The answer is "yes." Using pi-conjugated polymers for the emissive layer in LEDs, researchers can produce efficient devices with the full rainbow of visible colors. The emissive polymer layer is sandwiched between two dissimilar metals, serving as cathode and anode, on a glass substrate. The current injected from the cathode into the polymer takes the form of negatively charged particles, while the current injected from the anode consists of positively charged particles, which travel through the polymer until they encounter the negative particles. When the two meet, the recombination creates excited states called singlet or triplet excitrons.

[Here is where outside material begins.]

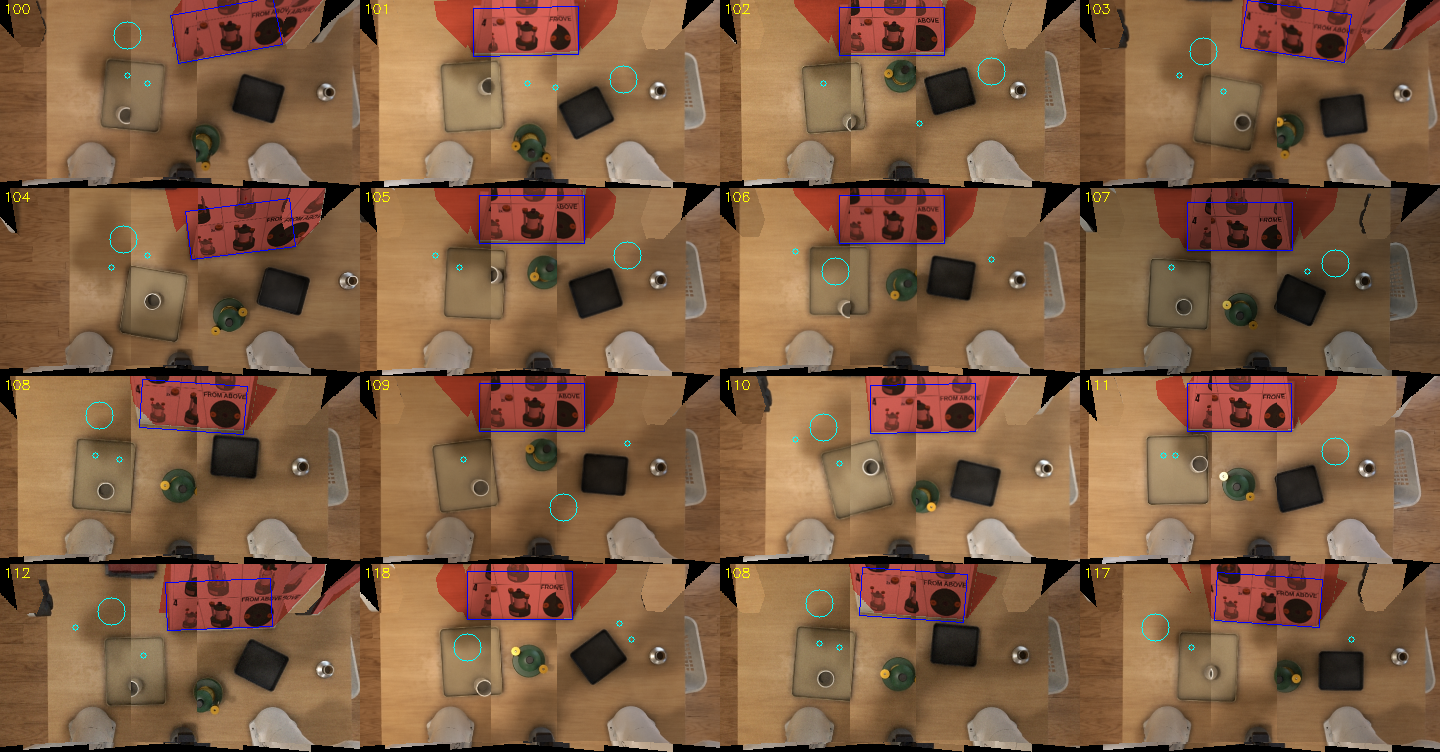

Some of the singlet excitrons decay to the ground state by nonradiative processes. But some decay radiatively, emitting the coveted light. By studying the decay mechanisms, Shinar and his co-workers hope to discover how to make pi-conjugated LEDs live long enough to be useful for commercial applications.

Contributing to that effort are Shinar's collaborators on the LED research. A group led by Tom Barton, Ames Lab director and professor of chemistry at ISU, has synthesized many of the polymers Shinar has investigated. And work has also been done in cooperation with other researchers around the world, most notably Z.V. Vardany and his group at the University of Utah.

But the overriding issue remains the same. "Stability is the critical factor," says Shinar, "whether it's light-emitting diodes, field-effect transistors, photovoltaic cells or even lasers. All of these devices have been made with pi-conjugated materials, but none of them live long enough."

There are some cases where Shinar says improvements have brought these pi-conjugated materials-based LEDs "tantalizingly close to the commercial requirements for stability. The most stable of the small pi-conjugated molecular devices fabricated to date are green LEDs based on materials developed at Kodak and now licensed to Pioneer. Pioneer has managed to tweak their devices to the point where they can run them for more than ten thousand hours," he says.

"Once you achieve the commercial stability requirements and start thinking about potential applications for these materials, then the advantages of pi-conjugated polymer LEDs become immediately obvious," Shinar continues. "Generally, you could make gigantic devices. If you wish, you could make a display where each segment is one meter square because fabrication of the device per unit area would be very cheap. Upscaling would be relatively much less of a problem than in any inorganic material, and because polymers are inherently flexible, they can be used to manufacture flexible LEDs. The applications are there; you just need to find out why the LEDs made with pi-conjugated materials die and what you can do to get over that big hurdle."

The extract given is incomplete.